Bien à vous, avec la croustillance d’une cuisson à point, et les petits bonheurs du chocolatier.
jobougon, joueuse amatrice de jeux de joies à temps partiel,
Merci Jo de ce p’tit déj de mots que vous m’offrez présentement et mon beau sourire du matin entre la douche rieuse et le levain du soleil qui s’approche à grands rayons me voilà à commencer une belle journée … Belle journée à vous Jo … 🙂
Eh Jo, l’actualité étant que sera l’éternité quand on passera tous par le chas (ou par la chasse, ou chassés, euh non aspirés, oh bref, je ne sais plus) d’un trou noir ? Bravo, et vivent les fourmis et naissent les épis
Sera-ce l’accouchement de notre ancien univers dans une nouvelle dimension en passant par un trou noir ?
Ah ben mince alors, la Jungle de Lam a pris racine ici ! Si j’avais su ! Le monde d’Ursule est petit !
Le volume du « bocal de l’univers » acceptera-t-il de perdre de vue le « grain de Zizanie » qui pourrait naître de cette communion entre nos esprits ?
😉
Un grain nommé de la sorte car n’ayant, pour seule zizanie, que l’action de s’être décalé d’une droite AB dans l’idée de construire une figure tétraèdrement constituée.
Réponse : Oui !
J’ai rêvé…
https://www.cairn.info/revue-poesie-2009-1-page-55.htm
Merci Jo…
J’ai parcouru l’article rapidement ; j’y reviendrai plus longuement.
🙂
Ainsi parlait ZaraBougonthoustra.
•.¸¸.•*`*•.¸¸☆
Je dois admettre que la formule est très nietzschéenne, chère Dame Straussélestinoza ! Me voici plus que qu’ensoleillée de tels propos aimables.
❤ ❤ ❤
Une planète un peu « folle », mais finalement pas beaucoup plus que la nôtre et des zêtres très zétranges…qui obtiennent leur mutation alors qu’ils ne l’ont pas demandée…

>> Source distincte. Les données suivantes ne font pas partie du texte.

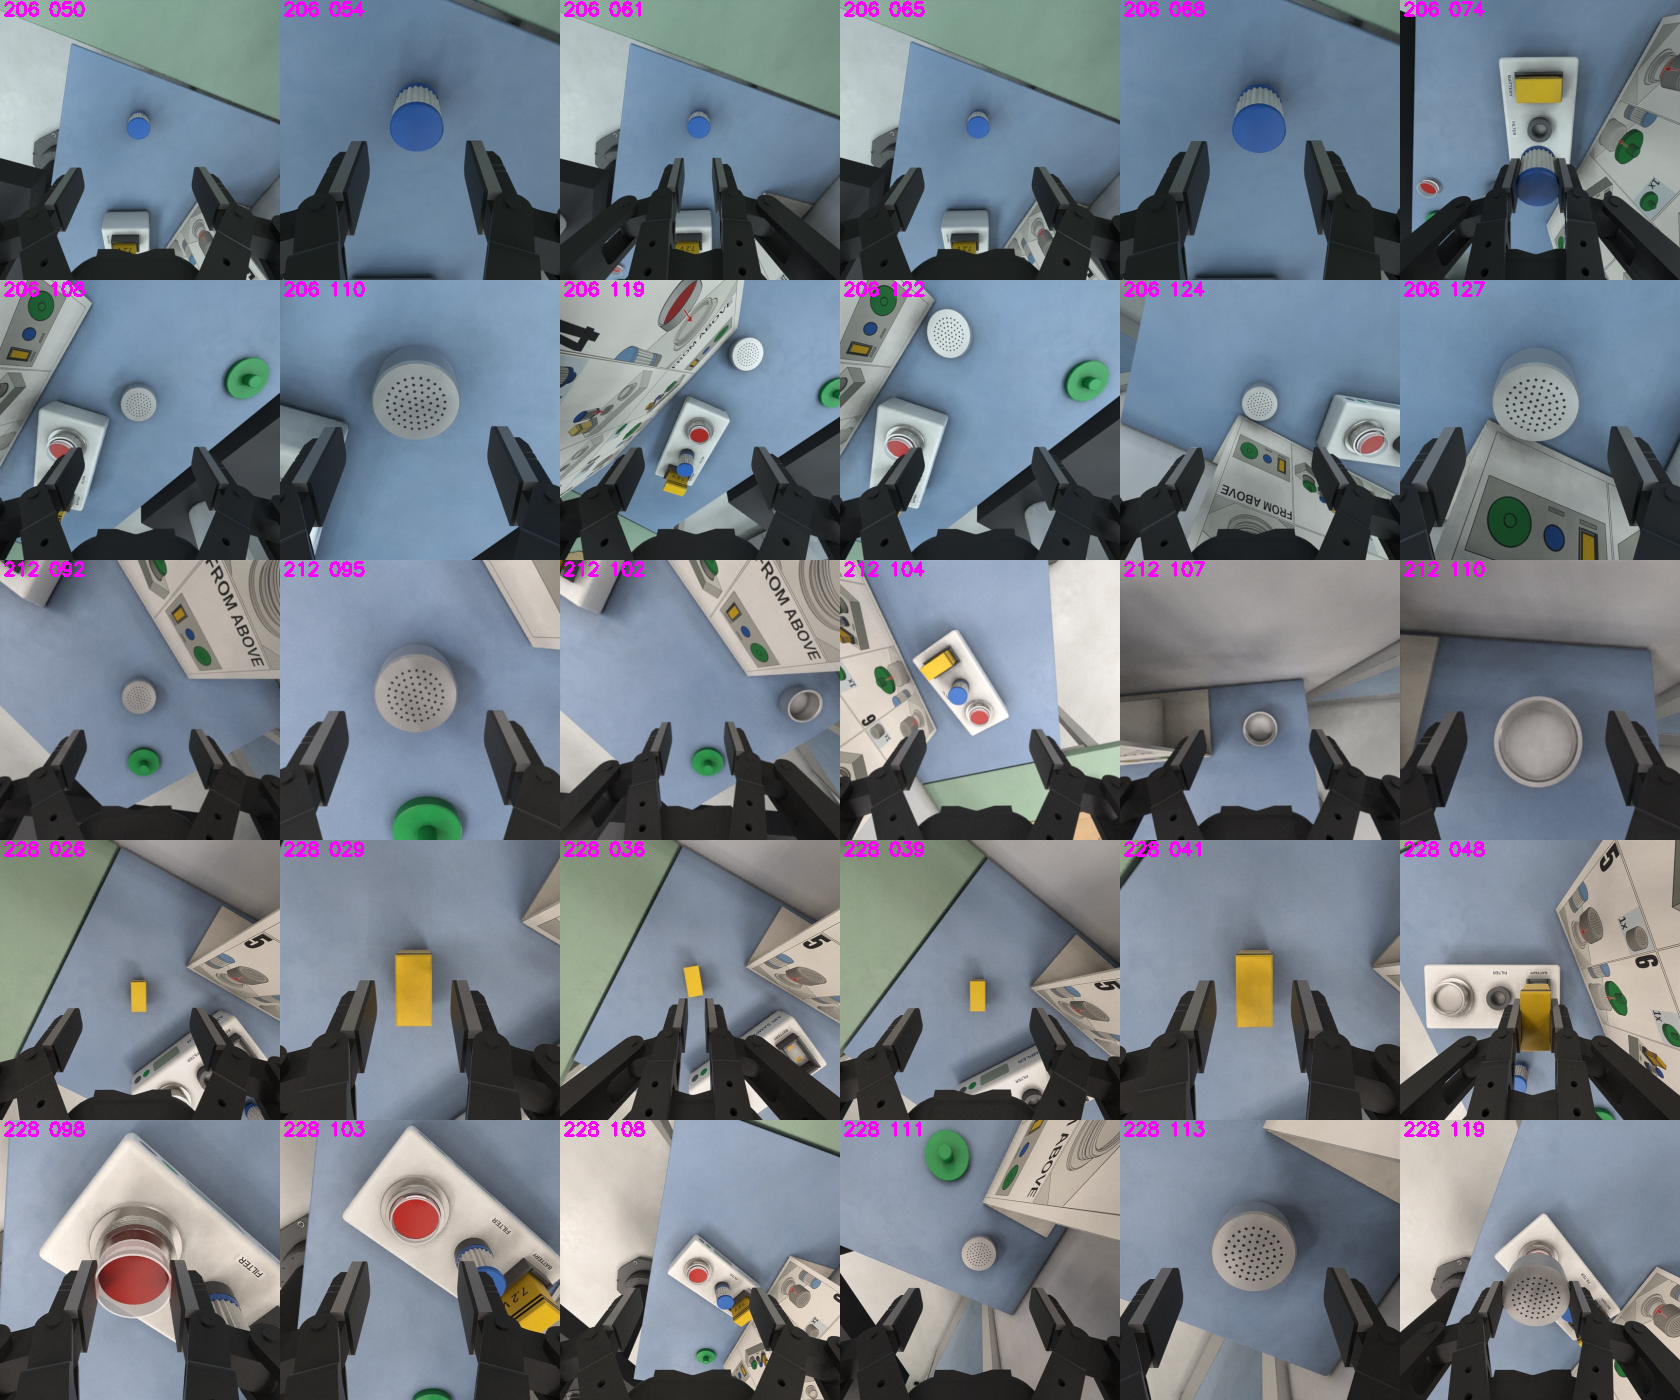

Z’aime beaucoup…ta folie douce..
(douce et piquante à la fois !)
épi aussi tes zeux de mots !
je trouve enfin (j’avais égaré ma montre) le temps de venir commenter : hé bien, quelle farfeluterie digne et élégante !
merci Joboug’ de ne jamais hésiter à viser au milieu du désordre sans négliger jamais les moindres brinborions 🙂
Ohh mais quelle imagination! Bravo pour ce texte frais et tout juste « sorti de l’ordinaire ».